The media went to town on the province’s defiance, prompting an announcement by ANC party spokesman Zizi Kodwa: “The African National Congress dismisses with contempt the accusation that President is angry towards Gauteng for the conference having resolved on e-tolls.”

Managing expectations

An affordable, effective countrywide public transport system would do much to ease the pressure on the roads but its implementation has proved beyond the state’s capacity.

“Unfortunately”, noted the Sanral website in justifying highway tolling as a means to raise road building funds, “road infrastructure has not kept up with the increased traffic demand, resulting in a road and freeway network that is over capacity”.

Such sentiments were welcomed by motorists, and the argument was never about the need for highway tolling; it was always about a sensible way of doing it. The backlash inevitably happened when Sanral tried to steamroller through a project that was unfairly punishing on motorists and preposterously expensive. Anger was further stoked when Sanral tried to hide costs and inadequately interacted with the public.

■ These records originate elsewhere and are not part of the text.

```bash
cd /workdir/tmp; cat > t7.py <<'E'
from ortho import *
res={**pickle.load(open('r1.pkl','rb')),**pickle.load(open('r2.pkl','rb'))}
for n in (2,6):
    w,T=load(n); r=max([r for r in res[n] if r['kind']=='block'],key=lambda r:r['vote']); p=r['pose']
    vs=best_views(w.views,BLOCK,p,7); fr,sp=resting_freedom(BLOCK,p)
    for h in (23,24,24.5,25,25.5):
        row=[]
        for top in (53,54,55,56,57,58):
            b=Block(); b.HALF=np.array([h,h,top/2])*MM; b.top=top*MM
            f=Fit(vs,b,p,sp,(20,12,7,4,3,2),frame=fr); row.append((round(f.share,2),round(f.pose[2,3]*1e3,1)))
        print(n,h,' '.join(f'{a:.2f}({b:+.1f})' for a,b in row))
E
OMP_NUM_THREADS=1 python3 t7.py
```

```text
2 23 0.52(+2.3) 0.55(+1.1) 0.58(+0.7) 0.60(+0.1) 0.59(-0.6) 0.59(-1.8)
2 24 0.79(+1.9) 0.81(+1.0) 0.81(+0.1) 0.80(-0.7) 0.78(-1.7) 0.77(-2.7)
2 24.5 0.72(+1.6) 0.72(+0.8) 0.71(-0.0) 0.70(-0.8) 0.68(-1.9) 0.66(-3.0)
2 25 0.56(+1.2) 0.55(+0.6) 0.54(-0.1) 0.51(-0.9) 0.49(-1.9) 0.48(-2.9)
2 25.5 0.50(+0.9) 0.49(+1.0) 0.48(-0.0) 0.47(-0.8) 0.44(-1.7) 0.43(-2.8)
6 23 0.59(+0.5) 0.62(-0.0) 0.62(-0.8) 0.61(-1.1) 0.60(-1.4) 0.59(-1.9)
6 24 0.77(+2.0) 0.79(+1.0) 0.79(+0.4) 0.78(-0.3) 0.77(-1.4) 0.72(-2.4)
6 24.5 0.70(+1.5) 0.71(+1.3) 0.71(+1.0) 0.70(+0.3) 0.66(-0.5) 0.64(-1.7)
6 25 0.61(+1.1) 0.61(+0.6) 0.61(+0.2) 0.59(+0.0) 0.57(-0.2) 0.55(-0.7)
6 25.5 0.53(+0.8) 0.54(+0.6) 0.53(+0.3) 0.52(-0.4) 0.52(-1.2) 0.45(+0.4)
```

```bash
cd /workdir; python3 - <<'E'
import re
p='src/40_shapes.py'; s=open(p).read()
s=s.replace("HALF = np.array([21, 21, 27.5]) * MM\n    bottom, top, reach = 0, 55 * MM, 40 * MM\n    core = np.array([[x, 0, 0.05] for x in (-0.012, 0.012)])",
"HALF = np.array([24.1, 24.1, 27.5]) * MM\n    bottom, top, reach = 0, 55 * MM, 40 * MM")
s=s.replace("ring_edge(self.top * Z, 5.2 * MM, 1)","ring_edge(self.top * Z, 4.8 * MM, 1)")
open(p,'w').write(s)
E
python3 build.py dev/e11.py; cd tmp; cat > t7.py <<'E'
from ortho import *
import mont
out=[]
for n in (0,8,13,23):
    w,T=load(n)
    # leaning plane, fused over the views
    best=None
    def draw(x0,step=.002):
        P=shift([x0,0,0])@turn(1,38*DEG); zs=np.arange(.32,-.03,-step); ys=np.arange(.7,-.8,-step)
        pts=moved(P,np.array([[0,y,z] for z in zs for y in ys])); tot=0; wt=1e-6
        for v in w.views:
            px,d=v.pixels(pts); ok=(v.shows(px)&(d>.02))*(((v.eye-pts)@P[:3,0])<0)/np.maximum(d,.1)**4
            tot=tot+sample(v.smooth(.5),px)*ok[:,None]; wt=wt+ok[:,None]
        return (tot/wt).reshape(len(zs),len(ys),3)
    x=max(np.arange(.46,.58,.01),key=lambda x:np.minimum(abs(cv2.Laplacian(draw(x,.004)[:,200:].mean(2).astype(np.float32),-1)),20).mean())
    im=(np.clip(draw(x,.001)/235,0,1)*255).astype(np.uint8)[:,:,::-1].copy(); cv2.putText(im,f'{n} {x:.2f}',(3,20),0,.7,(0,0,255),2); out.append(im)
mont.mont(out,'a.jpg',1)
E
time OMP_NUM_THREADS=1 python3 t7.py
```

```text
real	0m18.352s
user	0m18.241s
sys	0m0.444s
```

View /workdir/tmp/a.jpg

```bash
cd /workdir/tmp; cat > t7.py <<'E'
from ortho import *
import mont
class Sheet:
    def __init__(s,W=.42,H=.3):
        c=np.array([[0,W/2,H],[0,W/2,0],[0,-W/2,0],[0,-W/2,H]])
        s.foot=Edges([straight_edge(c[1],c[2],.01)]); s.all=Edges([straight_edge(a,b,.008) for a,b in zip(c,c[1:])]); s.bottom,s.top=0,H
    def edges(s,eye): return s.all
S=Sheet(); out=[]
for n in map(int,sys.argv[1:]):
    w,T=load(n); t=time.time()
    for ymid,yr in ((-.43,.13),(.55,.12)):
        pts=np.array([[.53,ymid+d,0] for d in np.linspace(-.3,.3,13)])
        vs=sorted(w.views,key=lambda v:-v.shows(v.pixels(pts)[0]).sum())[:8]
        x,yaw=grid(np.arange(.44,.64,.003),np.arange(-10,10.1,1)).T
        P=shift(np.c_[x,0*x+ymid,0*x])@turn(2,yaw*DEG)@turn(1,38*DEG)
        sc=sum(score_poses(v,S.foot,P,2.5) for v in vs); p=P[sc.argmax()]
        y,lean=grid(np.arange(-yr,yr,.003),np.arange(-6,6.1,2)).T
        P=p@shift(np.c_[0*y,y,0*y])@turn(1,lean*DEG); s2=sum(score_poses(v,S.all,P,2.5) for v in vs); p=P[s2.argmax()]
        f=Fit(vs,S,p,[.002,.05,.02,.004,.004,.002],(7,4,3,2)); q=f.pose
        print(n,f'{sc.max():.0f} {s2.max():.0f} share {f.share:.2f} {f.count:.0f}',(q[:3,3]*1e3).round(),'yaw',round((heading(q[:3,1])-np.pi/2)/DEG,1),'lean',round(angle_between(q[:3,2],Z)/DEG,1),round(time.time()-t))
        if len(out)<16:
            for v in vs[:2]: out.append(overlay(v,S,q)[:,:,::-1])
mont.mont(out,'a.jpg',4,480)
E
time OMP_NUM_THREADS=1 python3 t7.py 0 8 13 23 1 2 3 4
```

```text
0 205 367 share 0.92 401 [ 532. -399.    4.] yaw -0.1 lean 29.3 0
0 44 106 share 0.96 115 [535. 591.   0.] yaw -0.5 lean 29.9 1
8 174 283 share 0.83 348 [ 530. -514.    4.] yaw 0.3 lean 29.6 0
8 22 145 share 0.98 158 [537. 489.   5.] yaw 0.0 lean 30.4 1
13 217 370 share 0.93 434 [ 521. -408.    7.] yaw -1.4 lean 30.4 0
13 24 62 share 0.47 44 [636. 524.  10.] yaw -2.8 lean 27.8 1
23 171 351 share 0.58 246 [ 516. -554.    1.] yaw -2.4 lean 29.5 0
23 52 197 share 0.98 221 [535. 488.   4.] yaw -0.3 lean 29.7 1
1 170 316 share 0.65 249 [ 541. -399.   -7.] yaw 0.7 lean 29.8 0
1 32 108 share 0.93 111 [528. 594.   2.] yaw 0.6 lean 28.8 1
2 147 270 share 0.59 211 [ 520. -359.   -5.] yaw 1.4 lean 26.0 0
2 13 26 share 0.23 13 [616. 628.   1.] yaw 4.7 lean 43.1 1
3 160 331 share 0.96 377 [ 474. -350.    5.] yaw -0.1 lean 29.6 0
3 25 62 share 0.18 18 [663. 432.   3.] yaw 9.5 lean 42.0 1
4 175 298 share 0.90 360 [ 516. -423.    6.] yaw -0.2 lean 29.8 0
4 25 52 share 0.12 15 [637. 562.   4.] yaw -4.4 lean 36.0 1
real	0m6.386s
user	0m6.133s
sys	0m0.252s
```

The Democratic Alliance, used the ANC’s discomfit to rub in the DA’s belief that “e-tolls aren’t working, and never will. They’re unjust and should be scrapped,” declared party spokesman Neil Campbell.

He also took issue with “the shroud of secrecy surrounding the procurement, construction and operator costs of the GFIP, e-tolling and the substantial percentages of revenue leaving the country. This secrecy needs to be lifted, and all aspects of the procurement made public.”

Campbell labelled the system of billing and collection as “cumbersome”, along with Sanral’s “heavy-handedness in forcing motorists to purchase e-tags that speaks of a government out of touch with the needs of the people”.

He said increased transport costs pushed up commodity prices and stifled economic growth, and due to the size of the provincial economy, harmed South Africa’s growth prospects, especially job creation and small and medium enterprises.

The imposition of e-tolling has highlighted South Africans’ ingenuity and resolve in bypassing rules and regulations they disagree with. Increasingly roads are flooded by vehicles displaying bogus or cloned number plates, while non-payers blatantly disregard Sanral’s invoices and threatening letters, secure in the safety of the numbers, now in the millions, of cheerfully delinquent e-toll road users.

“Police can’t handle the epidemic of real crime,” is the oft-expressed sentiment. “Will they really have the time to hand deliver millions and millions of summonses and will overstretched courts really have the time and space to hear them?”

Governments everywhere find it painful and almost impossible to admit they were wrong and the ANC is no exception. The question now is: Will the government back down, eat crow and restart the process, or will it stubbornly take the chance of facing a wrathful electorate come voting day just down the road?